PEOPLE vs. DE LEON , G.R. Nos.
L-25375 and 25376 October 8, 1926
Criminal Case Digest:
Digested Cases
Facts: Early in the morning
of December 21, 1925, Vicente de Leon y Flora entered the yard of Vicente
Magat's house on Domingo Santiago Street, Manila, and without violence or
intimidation against persons nor force upon things, took, with intent to gain,
two game roosters which were in the yard, one with colored plumage valued at P8
belonging to Diego Magat, and the other with white plumage and black spots,
valued at P10, belonging to Ignacio Nicolas.
Vicente de Leon y Flora was prosecuted in the
municipal court for two crimes of theft, on the theft of Magat's rooster and
the other that of Nicolas'. Upon being arraigned, the accused pleaded guilty
and was sentenced by the municipal court in each to suffer the penalty of three
years, six months and one day presidio correcional, to return the stolen
roosters to their respective owners and to pay the costs in both cases. The
accused appealed from this judgment to the Court of First Instance, and, upon
being arraigned upon the same informations, pleaded not guilty in both cases,
which were tried jointly by agreement of the parties approved by the court.
Issue: WON
the defendant-appellant committed two crimes of theft.
Held: Under sound principles, the act of taking the two roosters, in response
to the unity of thought in the criminal purpose on one occasion, is not
susceptible of being modified by the accidental circumstance that the article
unlawfully belonged to two distinct persons. There is no series of acts here
for the accomplishment of different purposes, but only one of which was
consummated, and which determines the existence of only one crime.
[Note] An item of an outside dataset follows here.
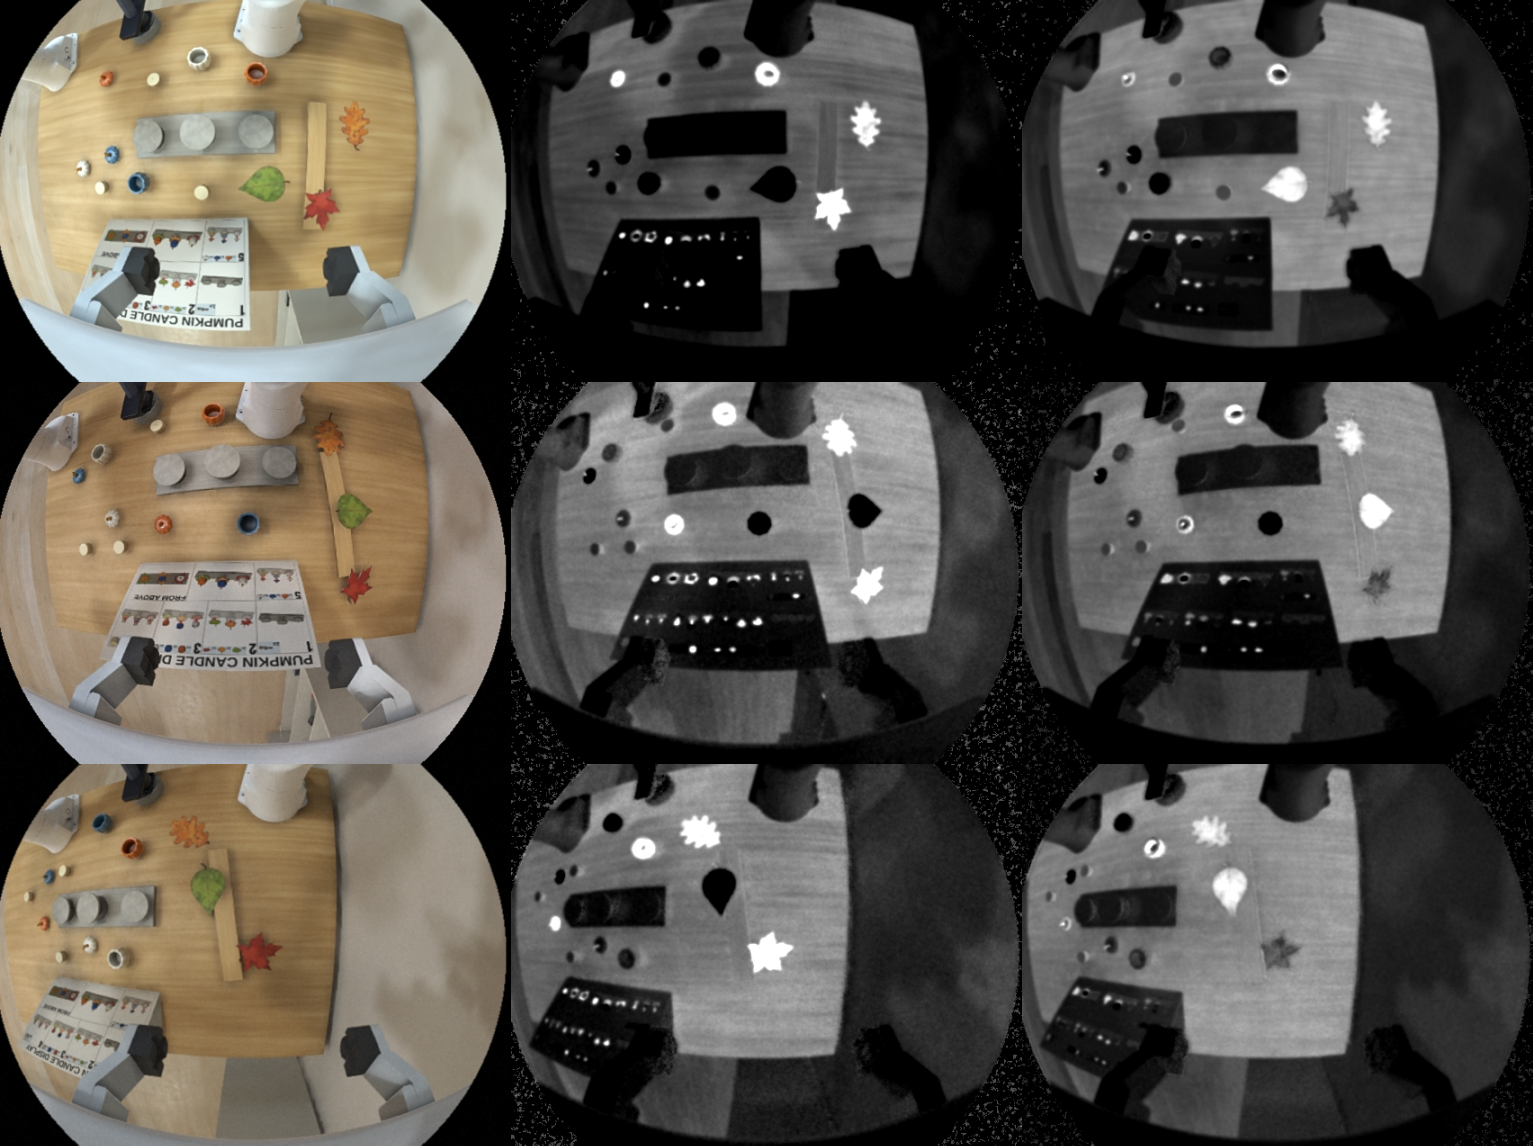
The act of
taking the roosters in the same place and on the same occasion cannot give rise
to two crimes having an independent existence of their own, because there are
not two distinct appropriations nor two intentions that characterize two
separate crimes.
Therefore, we are of the opinion that the unity of
the intention to take a thing belonging to another on one occasion and in the
same place, constitutes the commission of only one crime of theft; and fact
that the things taken belong to different persons does not produce a
multiplicity of crimes, which must be punished separately.